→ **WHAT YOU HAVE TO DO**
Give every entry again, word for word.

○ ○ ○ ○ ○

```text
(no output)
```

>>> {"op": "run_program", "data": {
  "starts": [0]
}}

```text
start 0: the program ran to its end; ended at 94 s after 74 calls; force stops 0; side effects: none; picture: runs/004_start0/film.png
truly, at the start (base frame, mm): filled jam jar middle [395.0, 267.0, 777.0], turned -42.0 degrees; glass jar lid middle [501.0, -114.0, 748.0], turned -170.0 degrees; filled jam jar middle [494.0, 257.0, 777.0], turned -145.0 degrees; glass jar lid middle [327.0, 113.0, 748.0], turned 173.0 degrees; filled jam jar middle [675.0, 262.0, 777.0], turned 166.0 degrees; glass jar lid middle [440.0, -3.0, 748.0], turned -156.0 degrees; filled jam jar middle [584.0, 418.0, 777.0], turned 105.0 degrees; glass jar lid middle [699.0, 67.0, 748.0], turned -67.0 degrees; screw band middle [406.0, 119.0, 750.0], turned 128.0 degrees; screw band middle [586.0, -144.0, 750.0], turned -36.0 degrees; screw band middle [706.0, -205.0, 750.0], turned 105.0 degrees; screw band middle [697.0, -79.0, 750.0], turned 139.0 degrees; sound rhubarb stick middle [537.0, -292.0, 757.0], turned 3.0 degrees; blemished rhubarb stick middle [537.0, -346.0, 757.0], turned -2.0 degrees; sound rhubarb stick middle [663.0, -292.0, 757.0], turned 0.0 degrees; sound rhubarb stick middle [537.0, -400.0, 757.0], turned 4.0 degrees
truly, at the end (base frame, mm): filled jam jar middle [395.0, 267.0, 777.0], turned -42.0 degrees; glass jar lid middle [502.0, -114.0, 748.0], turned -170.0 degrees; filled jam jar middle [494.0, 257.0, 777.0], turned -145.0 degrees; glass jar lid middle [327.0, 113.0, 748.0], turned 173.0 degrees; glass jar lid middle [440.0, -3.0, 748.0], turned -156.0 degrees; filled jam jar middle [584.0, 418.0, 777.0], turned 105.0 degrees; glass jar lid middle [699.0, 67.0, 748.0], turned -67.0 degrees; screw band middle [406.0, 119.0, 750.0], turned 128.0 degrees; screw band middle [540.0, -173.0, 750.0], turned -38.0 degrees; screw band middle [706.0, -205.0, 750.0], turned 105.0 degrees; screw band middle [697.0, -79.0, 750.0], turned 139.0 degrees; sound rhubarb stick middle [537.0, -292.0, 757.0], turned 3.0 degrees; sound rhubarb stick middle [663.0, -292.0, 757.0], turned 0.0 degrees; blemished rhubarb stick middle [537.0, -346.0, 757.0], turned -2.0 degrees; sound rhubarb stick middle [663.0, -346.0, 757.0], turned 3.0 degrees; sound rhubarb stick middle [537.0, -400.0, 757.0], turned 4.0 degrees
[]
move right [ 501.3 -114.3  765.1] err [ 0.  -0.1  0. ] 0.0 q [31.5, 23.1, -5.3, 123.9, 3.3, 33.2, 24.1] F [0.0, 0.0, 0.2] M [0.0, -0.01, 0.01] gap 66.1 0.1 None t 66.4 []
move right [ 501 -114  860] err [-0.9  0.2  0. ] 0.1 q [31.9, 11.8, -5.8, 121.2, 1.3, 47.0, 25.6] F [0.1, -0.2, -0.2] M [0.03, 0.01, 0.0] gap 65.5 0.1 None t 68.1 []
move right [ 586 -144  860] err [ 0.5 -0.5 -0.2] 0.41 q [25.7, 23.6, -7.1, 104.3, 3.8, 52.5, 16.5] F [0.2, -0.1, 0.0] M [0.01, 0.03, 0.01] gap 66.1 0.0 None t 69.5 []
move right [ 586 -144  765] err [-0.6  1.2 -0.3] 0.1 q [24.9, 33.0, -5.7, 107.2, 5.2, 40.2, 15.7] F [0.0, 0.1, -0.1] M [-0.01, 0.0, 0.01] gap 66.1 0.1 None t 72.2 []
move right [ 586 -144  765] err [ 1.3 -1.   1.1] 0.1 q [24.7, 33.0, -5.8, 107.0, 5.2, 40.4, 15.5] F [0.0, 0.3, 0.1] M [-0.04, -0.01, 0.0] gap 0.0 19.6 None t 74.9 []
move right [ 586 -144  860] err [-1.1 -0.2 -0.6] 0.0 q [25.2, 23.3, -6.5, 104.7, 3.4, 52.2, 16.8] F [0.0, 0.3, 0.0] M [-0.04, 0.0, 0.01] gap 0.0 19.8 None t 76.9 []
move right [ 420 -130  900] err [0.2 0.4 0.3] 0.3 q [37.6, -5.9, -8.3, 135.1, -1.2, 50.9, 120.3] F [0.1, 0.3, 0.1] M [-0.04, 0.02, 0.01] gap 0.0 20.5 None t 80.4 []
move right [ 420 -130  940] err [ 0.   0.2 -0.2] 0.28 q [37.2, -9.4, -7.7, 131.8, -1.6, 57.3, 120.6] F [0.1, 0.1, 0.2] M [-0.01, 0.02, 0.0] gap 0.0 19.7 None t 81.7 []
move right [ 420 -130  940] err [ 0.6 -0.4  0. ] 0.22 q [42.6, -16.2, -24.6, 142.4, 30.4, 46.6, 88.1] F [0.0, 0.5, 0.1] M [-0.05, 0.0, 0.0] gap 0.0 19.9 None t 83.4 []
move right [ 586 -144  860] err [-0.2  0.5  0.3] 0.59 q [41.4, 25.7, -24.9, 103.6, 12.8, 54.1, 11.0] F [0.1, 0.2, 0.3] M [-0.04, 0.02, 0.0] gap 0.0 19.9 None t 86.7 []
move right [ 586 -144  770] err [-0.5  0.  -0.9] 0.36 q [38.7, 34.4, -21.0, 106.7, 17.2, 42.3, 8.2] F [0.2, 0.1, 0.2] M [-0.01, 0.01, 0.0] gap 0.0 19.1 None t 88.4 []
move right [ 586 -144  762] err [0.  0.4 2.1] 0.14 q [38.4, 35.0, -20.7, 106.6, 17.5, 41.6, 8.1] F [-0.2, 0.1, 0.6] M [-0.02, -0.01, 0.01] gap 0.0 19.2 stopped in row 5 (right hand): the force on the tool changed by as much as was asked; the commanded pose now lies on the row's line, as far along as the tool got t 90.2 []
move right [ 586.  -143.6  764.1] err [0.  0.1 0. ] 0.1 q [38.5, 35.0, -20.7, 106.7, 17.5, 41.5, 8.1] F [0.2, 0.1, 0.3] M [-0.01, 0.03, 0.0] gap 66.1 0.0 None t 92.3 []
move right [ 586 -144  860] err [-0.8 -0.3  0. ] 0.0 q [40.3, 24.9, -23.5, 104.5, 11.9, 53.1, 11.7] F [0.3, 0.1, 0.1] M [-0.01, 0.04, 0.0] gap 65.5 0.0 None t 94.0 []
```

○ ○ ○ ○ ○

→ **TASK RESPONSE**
```text
(no output)
```

>>> {"op": "run_program", "data": {
  "starts": [0]
}}

```text
start 0: the program ran to its end; ended at 94 s after 74 calls; force stops 0; side effects: none; picture: runs/004_start0/film.png
truly, at the start (base frame, mm): filled jam jar middle [395.0, 267.0, 777.0], turned -42.0 degrees; glass jar lid middle [501.0, -114.0, 748.0], turned -170.0 degrees; filled jam jar middle [494.0, 257.0, 777.0], turned -145.0 degrees; glass jar lid middle [327.0, 113.0, 748.0], turned 173.0 degrees; filled jam jar middle [675.0, 262.0, 777.0], turned 166.0 degrees; glass jar lid middle [440.0, -3.0, 748.0], turned -156.0 degrees; filled jam jar middle [584.0, 418.0, 777.0], turned 105.0 degrees; glass jar lid middle [699.0, 67.0, 748.0], turned -67.0 degrees; screw band middle [406.0, 119.0, 750.0], turned 128.0 degrees; screw band middle [586.0, -144.0, 750.0], turned -36.0 degrees; screw band middle [706.0, -205.0, 750.0], turned 105.0 degrees; screw band middle [697.0, -79.0, 750.0], turned 139.0 degrees; sound rhubarb stick middle [537.0, -292.0, 757.0], turned 3.0 degrees; blemished rhubarb stick middle [537.0, -346.0, 757.0], turned -2.0 degrees; sound rhubarb stick middle [663.0, -292.0, 757.0], turned 0.0 degrees; sound rhubarb stick middle [537.0, -400.0, 757.0], turned 4.0 degrees
truly, at the end (base frame, mm): filled jam jar middle [395.0, 267.0, 777.0], turned -42.0 degrees; glass jar lid middle [502.0, -114.0, 748.0], turned -170.0 degrees; filled jam jar middle [494.0, 257.0, 777.0], turned -145.0 degrees; glass jar lid middle [327.0, 113.0, 748.0], turned 173.0 degrees; glass jar lid middle [440.0, -3.0, 748.0], turned -156.0 degrees; filled jam jar middle [584.0, 418.0, 777.0], turned 105.0 degrees; glass jar lid middle [699.0, 67.0, 748.0], turned -67.0 degrees; screw band middle [406.0, 119.0, 750.0], turned 128.0 degrees; screw band middle [540.0, -173.0, 750.0], turned -38.0 degrees; screw band middle [706.0, -205.0, 750.0], turned 105.0 degrees; screw band middle [697.0, -79.0, 750.0], turned 139.0 degrees; sound rhubarb stick middle [537.0, -292.0, 757.0], turned 3.0 degrees; sound rhubarb stick middle [663.0, -292.0, 757.0], turned 0.0 degrees; blemished rhubarb stick middle [537.0, -346.0, 757.0], turned -2.0 degrees; sound rhubarb stick middle [663.0, -346.0, 757.0], turned 3.0 degrees; sound rhubarb stick middle [537.0, -400.0, 757.0], turned 4.0 degrees
[]
move right [ 501.3 -114.3  765.1] err [ 0.  -0.1  0. ] 0.0 q [31.5, 23.1, -5.3, 123.9, 3.3, 33.2, 24.1] F [0.0, 0.0, 0.2] M [0.0, -0.01, 0.01] gap 66.1 0.1 None t 66.4 []
move right [ 501 -114  860] err [-0.9  0.2  0. ] 0.1 q [31.9, 11.8, -5.8, 121.2, 1.3, 47.0, 25.6] F [0.1, -0.2, -0.2] M [0.03, 0.01, 0.0] gap 65.5 0.1 None t 68.1 []
move right [ 586 -144  860] err [ 0.5 -0.5 -0.2] 0.41 q [25.7, 23.6, -7.1, 104.3, 3.8, 52.5, 16.5] F [0.2, -0.1, 0.0] M [0.01, 0.03, 0.01] gap 66.1 0.0 None t 69.5 []
move right [ 586 -144  765] err [-0.6  1.2 -0.3] 0.1 q [24.9, 33.0, -5.7, 107.2, 5.2, 40.2, 15.7] F [0.0, 0.1, -0.1] M [-0.01, 0.0, 0.01] gap 66.1 0.1 None t 72.2 []
move right [ 586 -144  765] err [ 1.3 -1.   1.1] 0.1 q [24.7, 33.0, -5.8, 107.0, 5.2, 40.4, 15.5] F [0.0, 0.3, 0.1] M [-0.04, -0.01, 0.0] gap 0.0 19.6 None t 74.9 []
move right [ 586 -144  860] err [-1.1 -0.2 -0.6] 0.0 q [25.2, 23.3, -6.5, 104.7, 3.4, 52.2, 16.8] F [0.0, 0.3, 0.0] M [-0.04, 0.0, 0.01] gap 0.0 19.8 None t 76.9 []
move right [ 420 -130  900] err [0.2 0.4 0.3] 0.3 q [37.6, -5.9, -8.3, 135.1, -1.2, 50.9, 120.3] F [0.1, 0.3, 0.1] M [-0.04, 0.02, 0.01] gap 0.0 20.5 None t 80.4 []
move right [ 420 -130  940] err [ 0.   0.2 -0.2] 0.28 q [37.2, -9.4, -7.7, 131.8, -1.6, 57.3, 120.6] F [0.1, 0.1, 0.2] M [-0.01, 0.02, 0.0] gap 0.0 19.7 None t 81.7 []
move right [ 420 -130  940] err [ 0.6 -0.4  0. ] 0.22 q [42.6, -16.2, -24.6, 142.4, 30.4, 46.6, 88.1] F [0.0, 0.5, 0.1] M [-0.05, 0.0, 0.0] gap 0.0 19.9 None t 83.4 []
move right [ 586 -144  860] err [-0.2  0.5  0.3] 0.59 q [41.4, 25.7, -24.9, 103.6, 12.8, 54.1, 11.0] F [0.1, 0.2, 0.3] M [-0.04, 0.02, 0.0] gap 0.0 19.9 None t 86.7 []
move right [ 586 -144  770] err [-0.5  0.  -0.9] 0.36 q [38.7, 34.4, -21.0, 106.7, 17.2, 42.3, 8.2] F [0.2, 0.1, 0.2] M [-0.01, 0.01, 0.0] gap 0.0 19.1 None t 88.4 []
move right [ 586 -144  762] err [0.  0.4 2.1] 0.14 q [38.4, 35.0, -20.7, 106.6, 17.5, 41.6, 8.1] F [-0.2, 0.1, 0.6] M [-0.02, -0.01, 0.01] gap 0.0 19.2 stopped in row 5 (right hand): the force on the tool changed by as much as was asked; the commanded pose now lies on the row's line, as far along as the tool got t 90.2 []
move right [ 586.  -143.6  764.1] err [0.  0.1 0. ] 0.1 q [38.5, 35.0, -20.7, 106.7, 17.5, 41.5, 8.1] F [0.2, 0.1, 0.3] M [-0.01, 0.03, 0.0] gap 66.1 0.0 None t 92.3 []
move right [ 586 -144  860] err [-0.8 -0.3  0. ] 0.0 q [40.3, 24.9, -23.5, 104.5, 11.9, 53.1, 11.7] F [0.3, 0.1, 0.1] M [-0.01, 0.04, 0.0] gap 65.5 0.0 None t 94.0 []
```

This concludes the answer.